Figure 1D–F. (D) Chk1 and Mad2 mRNA expression in U2OS (black bars), OVCAR-8 (gray bars) and OVCA-432 (white bars) by real-time PCR 72 h after transfection with siRNA Chk1. Chk1 and Mad2 expression levels are normalized to the internal mRNA levels of actin and are represented as the fold change from scramble transfected samples. (E) Western blot analysis of Chk1, Mad2 and β-tubulin in U2OS cells transfected with either scramble or Chk1 siRNA and 72 h post-transfection either untreated or treated with CHX 30 µg/ml for 3 and 24 h. (F) Western blot analysis of Mad2, pS317-Chk1, Chk1 and β-tubulin in OVCA-432 and A2780 cells 72 h after treatment with 35 or 150 nM of the Chk1 inhibitor PF-00477736 compared with untreated cells.

Figure 2. (A) Schematic representation of the Chk1 phosphorylatable sites on the Mad2 protein sequence. Specific S/T sites are evidenced in bold type. The boxes illustrate the two complete Chk1 phosphorylatable sites of Mad2. (B) In vitro kinase assay using wt recombinant GST-Chk1 in the presence of 32γ ATP and the positive recombinant substrate GST-Cdc25C, the putative recombinant substrate GST-Mad2 and the negative control GST. Left: SDS-PAGE stained with comassie blue. Right: autoradiography.

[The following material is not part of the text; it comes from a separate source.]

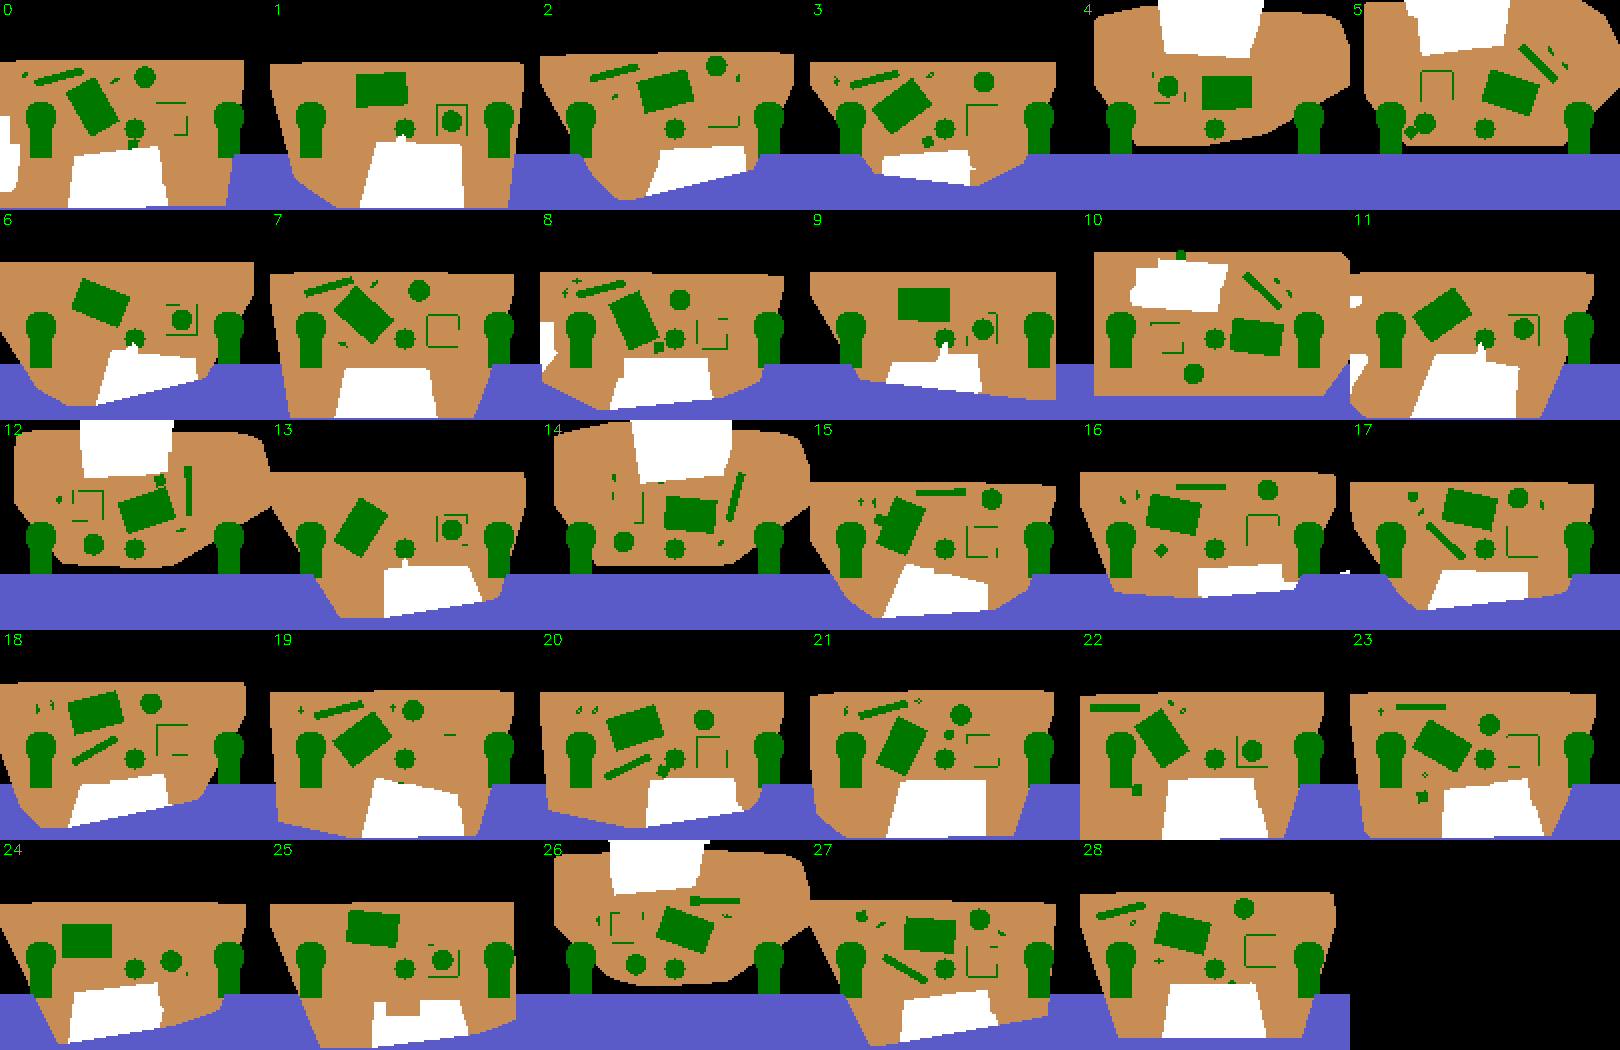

Figure 3. A Schematic representation of the Mad2 protein region with Chk1 phosphorylatable sites and the C-terminally truncated part with no phosphorylatable sites (1–110). (B–D) In vitro kinase assay using wt recombinant GST-Chk1 in the presence of 32γ ATP and the positive recombinant substrate GST-Cdc25C, the putative recombinant substrate GST-Mad2 wt, the mutated proteins S195A/T136A and the DEL1–110 (B), the mutated proteins S114A, S120A and S185A (C) and the mutated form in 4 and 6 phosphorylatable sites (D). GST, negative control. Left: SDS-PAGE stained with comassie blue. Right: autoradiography.

Figure 3D. See Figure 3 legend.

Figure 4. (A) Western blot analysis of pS345-Chk1, pS317-Chk1, Chk1, Mad2 and Ran in U2OS cells 24 h after treatment with 30 µM of DDP and in untreated cells. (B) Analysis of DNA content by FACS 24 h after the end of treatment with 30 µM of DDP and in untreated samples. (C) Chk1, Mad2 and DAPI staining in U2OS cells. Merge 1: Mad2 and Chk1 overlay. Merge 2: Chk1, Mad2 and DAPI overlay. (D) Exogenous (Flag-Chk1) and endogenous Chk1 immunoprecipitation from cell extracts of U2OS overexpressing Flag-Chk1 and Mad2, either untreated or 24 h after treatment with 30 µM DDP using a rabbit polyclonal Chk1 antibody. Immunoprecipitation with Rabbit IgG: negative control of the experiment. Immunoprecipitates probed by western blot analysis for Chk1 and Mad2 protein levels. Inputs: total cell extracts, either untreated or treated with DDP (the experiment showed is representative of two independent experiments). (E) Exogenous Flag-Mad2 immunoprecipitation from cell extracts of U2OS overexpressing Flag-Mad2 and HA-Chk1, using a mouse monoclonal Flag antibody. Immunoprecipitation with Mouse IgG: negative control of the experiment. Immunoprecipitates probed by western blot analysis for Chk1 and Mad2 protein levels. Inputs: total cell extracts.